Amélie... Cinco años desde su llegada en compañía de tres niños malcriados y de la pequeña Kate. Tan perdida y vulnerable, tan entrañable que, a pesar de todas sus reservas sobre la tribu francesa que le imponían de golpe y sopetón, Scott se había encariñado con ella. Impedía a sus hermanos que le tiraran de las trenzas, e iba a buscarla al colegio. Se dio cuenta de que se acordaba muy bien de su encuentro en el parque, mientras ella leía Los miserables. Era la primera vez que hablaban. Kate evocó a su padre inglés, los jardines de Luxemburgo y su colegio en París, y se puso a llorar. Luego dijo, sonrojándose: «No debemos de caerte muy bien». El contestó que sus sentimientos tenían poca importancia. ¡Ojalá entonces hubiera podido adivinar que años después descubriría que estaba enamorado de ella! ¿Cómo podían suceder esas cosas?

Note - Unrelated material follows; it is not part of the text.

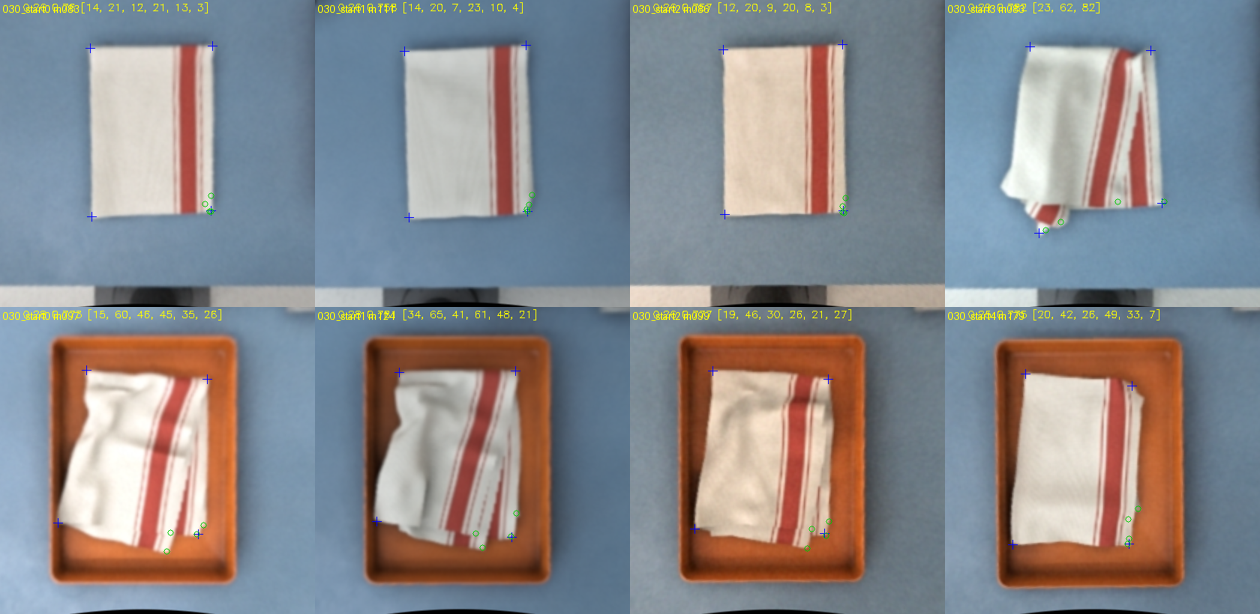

Apartó la vista de la fachada y puso marcha atrás. Algún día estaría presente en la boda de Kate. Aunque Neil Murray hubiera aparecido demasiado pronto, ya encontraría a otro en el momento adecuado. Y probablemente Kate, que sentía cariño por Scott, le pediría que fuera testigo de la boda. Se juró seguir siendo siempre su amigo y seguir cuidándola, pero de lejos. Ignorarla como había hecho aquella noche solo serviría para entristecerla, porque ella no podía adivinar la causa.
Resignado, pero decidido, se la quitó de la cabeza.